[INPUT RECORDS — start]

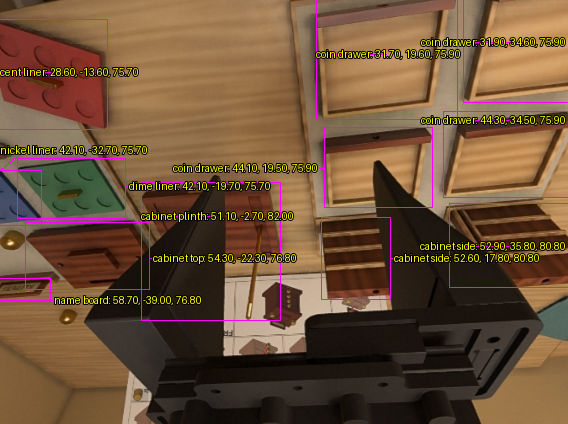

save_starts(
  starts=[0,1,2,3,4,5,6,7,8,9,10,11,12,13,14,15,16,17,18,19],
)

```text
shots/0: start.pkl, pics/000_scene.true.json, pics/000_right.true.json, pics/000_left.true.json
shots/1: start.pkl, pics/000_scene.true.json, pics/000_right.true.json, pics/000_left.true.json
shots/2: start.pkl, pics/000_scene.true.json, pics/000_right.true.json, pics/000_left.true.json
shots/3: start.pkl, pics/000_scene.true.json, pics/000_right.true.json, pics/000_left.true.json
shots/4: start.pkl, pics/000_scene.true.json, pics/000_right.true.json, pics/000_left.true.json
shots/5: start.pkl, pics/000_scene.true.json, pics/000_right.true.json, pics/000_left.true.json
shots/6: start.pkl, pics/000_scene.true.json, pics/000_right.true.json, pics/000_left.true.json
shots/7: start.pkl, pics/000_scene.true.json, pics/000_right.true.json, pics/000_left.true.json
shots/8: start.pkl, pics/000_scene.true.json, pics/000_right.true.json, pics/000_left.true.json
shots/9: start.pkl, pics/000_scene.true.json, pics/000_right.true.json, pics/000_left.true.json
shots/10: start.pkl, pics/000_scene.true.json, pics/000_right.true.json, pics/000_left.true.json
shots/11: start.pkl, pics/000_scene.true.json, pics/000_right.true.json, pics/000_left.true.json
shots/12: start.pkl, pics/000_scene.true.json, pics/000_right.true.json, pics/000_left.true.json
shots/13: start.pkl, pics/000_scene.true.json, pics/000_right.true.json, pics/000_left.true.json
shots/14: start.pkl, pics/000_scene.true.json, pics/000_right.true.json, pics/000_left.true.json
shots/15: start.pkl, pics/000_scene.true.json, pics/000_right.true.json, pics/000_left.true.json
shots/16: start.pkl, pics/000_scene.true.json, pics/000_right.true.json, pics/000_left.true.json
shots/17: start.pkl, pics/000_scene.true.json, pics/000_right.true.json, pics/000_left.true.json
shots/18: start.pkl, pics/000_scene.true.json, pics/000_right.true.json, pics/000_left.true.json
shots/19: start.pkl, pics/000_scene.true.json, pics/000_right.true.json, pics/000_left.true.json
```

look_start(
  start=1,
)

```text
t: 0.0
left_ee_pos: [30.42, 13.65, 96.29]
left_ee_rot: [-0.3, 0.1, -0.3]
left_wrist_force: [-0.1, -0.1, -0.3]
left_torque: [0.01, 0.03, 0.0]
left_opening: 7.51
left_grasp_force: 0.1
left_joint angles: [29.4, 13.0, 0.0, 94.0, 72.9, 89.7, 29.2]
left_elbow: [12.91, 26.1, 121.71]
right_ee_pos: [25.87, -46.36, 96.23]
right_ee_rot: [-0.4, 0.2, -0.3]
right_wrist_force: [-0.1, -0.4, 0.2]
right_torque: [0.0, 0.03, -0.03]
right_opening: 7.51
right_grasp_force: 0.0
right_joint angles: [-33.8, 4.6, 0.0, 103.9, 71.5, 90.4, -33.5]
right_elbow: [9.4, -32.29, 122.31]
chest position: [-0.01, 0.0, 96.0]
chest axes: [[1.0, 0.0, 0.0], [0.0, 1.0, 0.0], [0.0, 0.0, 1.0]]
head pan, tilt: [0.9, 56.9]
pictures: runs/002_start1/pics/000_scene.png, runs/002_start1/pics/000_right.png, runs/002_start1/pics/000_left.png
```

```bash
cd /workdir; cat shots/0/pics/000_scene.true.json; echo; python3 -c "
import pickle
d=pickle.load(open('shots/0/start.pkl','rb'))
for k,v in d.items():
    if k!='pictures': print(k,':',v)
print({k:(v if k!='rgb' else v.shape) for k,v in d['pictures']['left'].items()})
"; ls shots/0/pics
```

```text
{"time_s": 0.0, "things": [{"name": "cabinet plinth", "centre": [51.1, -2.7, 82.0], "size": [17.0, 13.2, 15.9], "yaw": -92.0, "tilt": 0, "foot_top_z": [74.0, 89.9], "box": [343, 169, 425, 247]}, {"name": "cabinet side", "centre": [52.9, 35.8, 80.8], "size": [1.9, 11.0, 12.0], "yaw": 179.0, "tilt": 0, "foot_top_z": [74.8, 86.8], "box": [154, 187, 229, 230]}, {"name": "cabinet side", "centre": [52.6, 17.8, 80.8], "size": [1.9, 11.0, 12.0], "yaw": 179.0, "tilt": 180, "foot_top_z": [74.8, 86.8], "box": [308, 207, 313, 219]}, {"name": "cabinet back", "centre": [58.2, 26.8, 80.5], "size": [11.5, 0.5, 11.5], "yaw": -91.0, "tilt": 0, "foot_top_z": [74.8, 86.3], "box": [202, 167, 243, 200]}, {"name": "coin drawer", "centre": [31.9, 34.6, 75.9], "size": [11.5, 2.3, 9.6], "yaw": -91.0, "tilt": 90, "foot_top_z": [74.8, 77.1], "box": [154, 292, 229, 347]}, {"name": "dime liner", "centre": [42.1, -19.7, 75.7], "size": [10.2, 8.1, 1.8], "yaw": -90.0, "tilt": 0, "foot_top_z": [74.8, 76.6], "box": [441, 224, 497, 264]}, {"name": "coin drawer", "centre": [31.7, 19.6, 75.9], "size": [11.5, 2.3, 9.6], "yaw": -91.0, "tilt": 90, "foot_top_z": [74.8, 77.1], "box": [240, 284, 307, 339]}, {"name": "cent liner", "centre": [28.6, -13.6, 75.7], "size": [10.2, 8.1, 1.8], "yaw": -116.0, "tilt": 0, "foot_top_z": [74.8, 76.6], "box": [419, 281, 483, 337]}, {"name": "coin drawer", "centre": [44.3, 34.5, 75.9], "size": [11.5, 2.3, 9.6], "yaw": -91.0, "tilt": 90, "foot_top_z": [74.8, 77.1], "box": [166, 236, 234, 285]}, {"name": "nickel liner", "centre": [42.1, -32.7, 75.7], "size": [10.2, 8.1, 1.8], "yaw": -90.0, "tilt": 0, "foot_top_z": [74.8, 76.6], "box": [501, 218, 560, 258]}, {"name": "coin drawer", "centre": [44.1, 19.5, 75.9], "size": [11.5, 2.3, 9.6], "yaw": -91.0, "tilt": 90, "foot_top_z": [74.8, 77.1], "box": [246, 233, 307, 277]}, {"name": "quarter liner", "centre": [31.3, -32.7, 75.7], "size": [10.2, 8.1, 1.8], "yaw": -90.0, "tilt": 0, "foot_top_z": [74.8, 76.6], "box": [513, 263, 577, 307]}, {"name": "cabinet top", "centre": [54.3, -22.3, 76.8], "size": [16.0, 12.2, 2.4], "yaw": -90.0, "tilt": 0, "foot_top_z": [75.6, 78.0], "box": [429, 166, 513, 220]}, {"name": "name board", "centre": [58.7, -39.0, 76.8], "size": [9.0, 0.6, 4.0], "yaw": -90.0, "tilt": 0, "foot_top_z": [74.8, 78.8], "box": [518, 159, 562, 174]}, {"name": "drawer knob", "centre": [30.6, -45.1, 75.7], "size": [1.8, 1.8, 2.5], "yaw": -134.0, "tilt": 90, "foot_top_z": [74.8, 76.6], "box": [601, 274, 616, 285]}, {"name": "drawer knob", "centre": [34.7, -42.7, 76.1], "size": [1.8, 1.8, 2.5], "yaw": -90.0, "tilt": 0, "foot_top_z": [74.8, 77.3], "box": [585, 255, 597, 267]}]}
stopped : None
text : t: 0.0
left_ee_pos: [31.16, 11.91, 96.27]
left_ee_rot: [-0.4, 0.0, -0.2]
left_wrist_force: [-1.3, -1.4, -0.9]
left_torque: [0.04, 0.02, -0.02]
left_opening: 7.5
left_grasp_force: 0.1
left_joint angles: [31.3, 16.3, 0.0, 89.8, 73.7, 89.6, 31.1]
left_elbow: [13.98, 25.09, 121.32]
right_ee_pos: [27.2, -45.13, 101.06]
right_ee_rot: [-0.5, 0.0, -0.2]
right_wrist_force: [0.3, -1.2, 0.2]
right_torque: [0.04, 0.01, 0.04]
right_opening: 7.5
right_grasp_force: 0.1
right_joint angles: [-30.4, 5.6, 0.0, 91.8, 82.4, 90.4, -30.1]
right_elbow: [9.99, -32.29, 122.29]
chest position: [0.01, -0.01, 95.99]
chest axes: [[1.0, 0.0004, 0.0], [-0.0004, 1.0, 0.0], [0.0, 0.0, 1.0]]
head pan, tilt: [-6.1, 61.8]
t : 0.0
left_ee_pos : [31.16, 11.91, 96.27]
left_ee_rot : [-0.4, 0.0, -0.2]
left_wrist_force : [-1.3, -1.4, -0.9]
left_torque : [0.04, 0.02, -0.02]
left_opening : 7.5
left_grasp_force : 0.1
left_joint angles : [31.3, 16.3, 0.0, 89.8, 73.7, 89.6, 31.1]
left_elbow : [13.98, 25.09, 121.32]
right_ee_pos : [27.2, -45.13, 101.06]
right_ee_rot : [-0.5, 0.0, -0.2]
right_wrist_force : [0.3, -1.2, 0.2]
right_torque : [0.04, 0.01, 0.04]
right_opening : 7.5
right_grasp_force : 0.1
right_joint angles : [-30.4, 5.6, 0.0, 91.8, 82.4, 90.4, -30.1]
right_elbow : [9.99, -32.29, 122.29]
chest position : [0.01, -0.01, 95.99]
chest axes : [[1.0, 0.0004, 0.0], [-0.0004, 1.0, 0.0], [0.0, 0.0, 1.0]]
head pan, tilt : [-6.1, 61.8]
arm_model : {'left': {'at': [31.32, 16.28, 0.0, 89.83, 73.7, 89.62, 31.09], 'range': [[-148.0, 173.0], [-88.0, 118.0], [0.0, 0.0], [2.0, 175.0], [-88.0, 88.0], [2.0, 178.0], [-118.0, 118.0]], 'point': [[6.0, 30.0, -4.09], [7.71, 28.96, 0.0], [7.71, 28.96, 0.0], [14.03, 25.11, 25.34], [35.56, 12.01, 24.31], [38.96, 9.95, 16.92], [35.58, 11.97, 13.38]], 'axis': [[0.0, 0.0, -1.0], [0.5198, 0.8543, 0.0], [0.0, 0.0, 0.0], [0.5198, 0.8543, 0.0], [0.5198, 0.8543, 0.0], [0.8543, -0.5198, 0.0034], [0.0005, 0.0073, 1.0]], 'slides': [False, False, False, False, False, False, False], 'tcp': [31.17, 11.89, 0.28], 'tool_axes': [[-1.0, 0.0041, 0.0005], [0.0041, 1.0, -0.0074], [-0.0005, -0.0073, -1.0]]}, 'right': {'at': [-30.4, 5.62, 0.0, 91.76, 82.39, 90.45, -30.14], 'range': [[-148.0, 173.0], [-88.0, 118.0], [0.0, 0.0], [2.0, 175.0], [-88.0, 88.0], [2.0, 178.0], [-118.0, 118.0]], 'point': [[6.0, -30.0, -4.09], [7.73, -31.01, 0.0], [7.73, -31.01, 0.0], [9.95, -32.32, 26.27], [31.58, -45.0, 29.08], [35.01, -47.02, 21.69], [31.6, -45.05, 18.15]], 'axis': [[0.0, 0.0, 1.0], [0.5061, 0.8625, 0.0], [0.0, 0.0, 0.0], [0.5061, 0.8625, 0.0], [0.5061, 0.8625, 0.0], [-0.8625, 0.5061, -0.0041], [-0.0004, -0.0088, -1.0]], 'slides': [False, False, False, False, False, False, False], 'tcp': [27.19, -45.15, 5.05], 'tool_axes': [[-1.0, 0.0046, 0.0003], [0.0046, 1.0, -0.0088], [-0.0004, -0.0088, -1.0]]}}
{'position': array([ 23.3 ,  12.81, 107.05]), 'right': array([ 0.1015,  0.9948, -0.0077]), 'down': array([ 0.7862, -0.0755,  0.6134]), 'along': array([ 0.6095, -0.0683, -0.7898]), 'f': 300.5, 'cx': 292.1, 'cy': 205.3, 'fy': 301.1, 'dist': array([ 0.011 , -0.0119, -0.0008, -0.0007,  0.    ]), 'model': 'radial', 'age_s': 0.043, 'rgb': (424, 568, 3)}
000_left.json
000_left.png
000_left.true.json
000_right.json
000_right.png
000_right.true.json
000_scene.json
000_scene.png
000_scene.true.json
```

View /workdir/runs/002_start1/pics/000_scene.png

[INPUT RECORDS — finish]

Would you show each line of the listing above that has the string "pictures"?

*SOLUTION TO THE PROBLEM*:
pictures: runs/002_start1/pics/000_scene.png, runs/002_start1/pics/000_right.png, runs/002_start1/pics/000_left.png
    if k!='pictures': print(k,':',v)
print({k:(v if k!='rgb' else v.shape) for k,v in d['pictures']['left'].items()})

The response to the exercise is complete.